Para la Real Academia de la Lengua, muerte sin sufrimiento se llama Eutanasia, que proviene del término griego ????????? euthanasia, muerte dulce.

Conseguir esa muerte sin sufrimiento es una responsabilidad del médico cuya actuación está sometida a reglas que se fundamentan en principios inmutables que deben presidir el correcto ejercicio de la medicina que, en todos los casos, debe procurar:

1.- Llegar a un diagnostico correcto, para poder aplicar los remedios necesarios para conseguir la curación del enfermo.

2.- Cuando la curación no sea posible, alcanzar el mayor grado de mejoría de la enfermedad y la máxima supervivencia.

3.- Cuando la mejoría no se consiga, aliviar el sufrimiento y el dolor.

Estos principios están basados, además, en el imperativo ético que viene recogido en nuestro Código Deontológico, de obligado cumplimiento, código que recoge el sentir secular de quienes, desde Hipocrátes, hemos elegido ser médicos.

Planteada así la cuestión, eutanasia podría ser sinónimo de cuidados paliativos, hoy perfectamente regulados y organizados en las llamadas unidades del mismo nombre.

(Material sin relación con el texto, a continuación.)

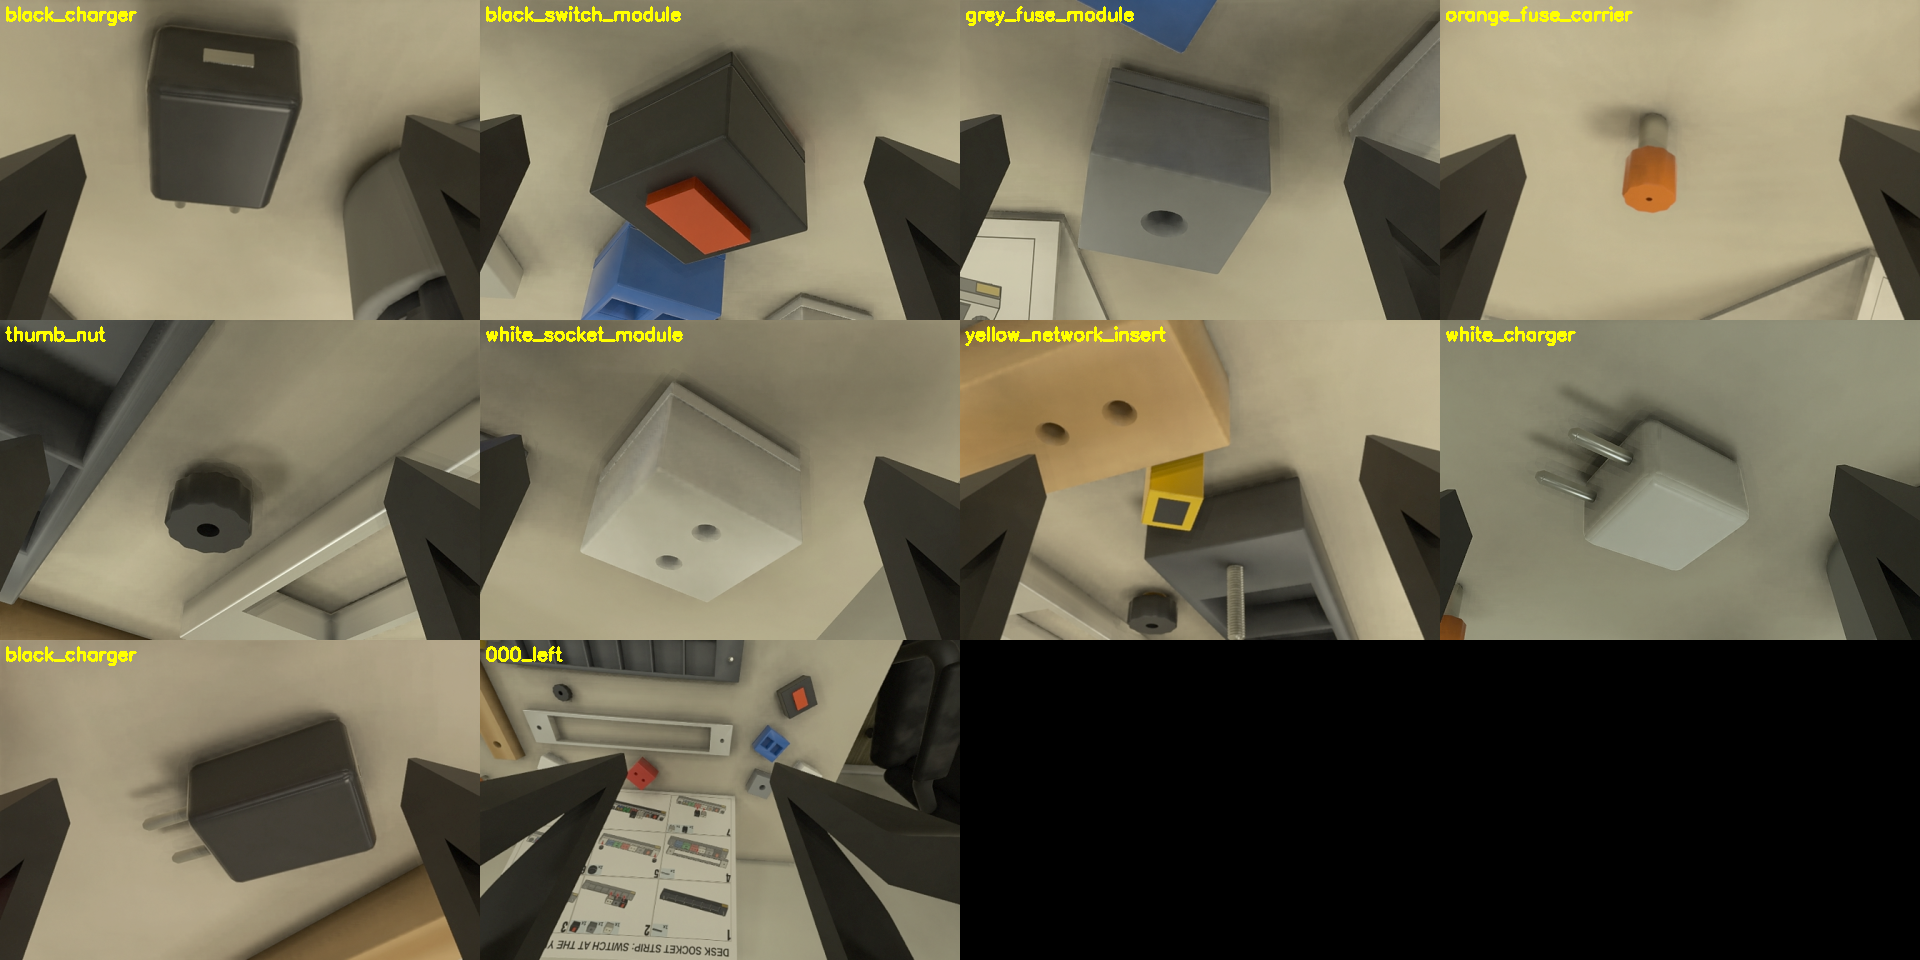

¿Es pues necesario legislar para garantizar una correcta praxis médica ante el paciente terminal? Como máximo, se puede discutir si es oportuno que las leyes que regulen estos cuidados paliativos deben ser garantía de una adecuada y digna atención al ser humano afecto de un proceso terminal por incurable e irreversible. La legislación debe basarse en principios éticos, respetando las creencias de cada persona, también de quienes piensan que la vida de una persona no termina con la muerte biológica y nunca deben ser un resquicio o pretexto legal para que, como ocurre el caso del aborto provocado, se pueda considerar legal el adelanto de la muerte bajo el pretexto de liberar de un sufrimiento inútil a un ser inservible que, incluso, es una carga para algunos y para la sociedad. Toda persona, incluso en los momentos previos a su muerte, y por tanto de total indefensión, debe recibir el trato digno que merece como ser humano. En la literatura médica (Temel J.S, y otros, New England Journal of Medizin), hay publicaciones que aseguran que un adecuado tratamiento, incluso en pacientes terminales, no sólo alivia su sufrimiento sino que también alarga su vida.

La legislación debe hacer imposible que se produzcan hechos como los publicados en la prensa hace algunos años asegurando que algún responsable médico decidía, por si sólo o en equipo, sin conocimiento de los familiares, qué pacientes debían ser sometidos a un simple tratamiento de sedación para acelerar su muerte.

Deberá legislarse sin ningún tipo de connotación ideológica garantizando que todo paciente y sus familiares, en cualquier centro asistencial, especialmente si es público, pueda consultar la opinión de un médico de su confianza, aunque sea ajeno al equipo habitual que le está atendiendo, cuando se trata de decidir una cuestión tan transcedental como la de clasificarle como irrecuperable y pasar a suministrarle exclusivamente medicación sedante que puede acortar su vida. Tal decisión, que supone traspasar una muy fina y sutil línea, debería ser tomada con la aprobación y consentimiento de los familiares previa una veraz y objetiva información. Quien suscribe ha defendido en algún otro foro profesional, y se ratifica en ello, que esa decisión debe ser colegiada y tomada entre varios facultativos y los propios familiares, conscientes de que nadie, bajo ninguna circunstancia, puede ni debe decidir sobre la vida o muerte de otra persona. Un oportuno testamento vital, otorgado por una persona en la plenitud de sus facultades, deberá ser, además, una valiosa brújula para orientar la decisión médica y familiar.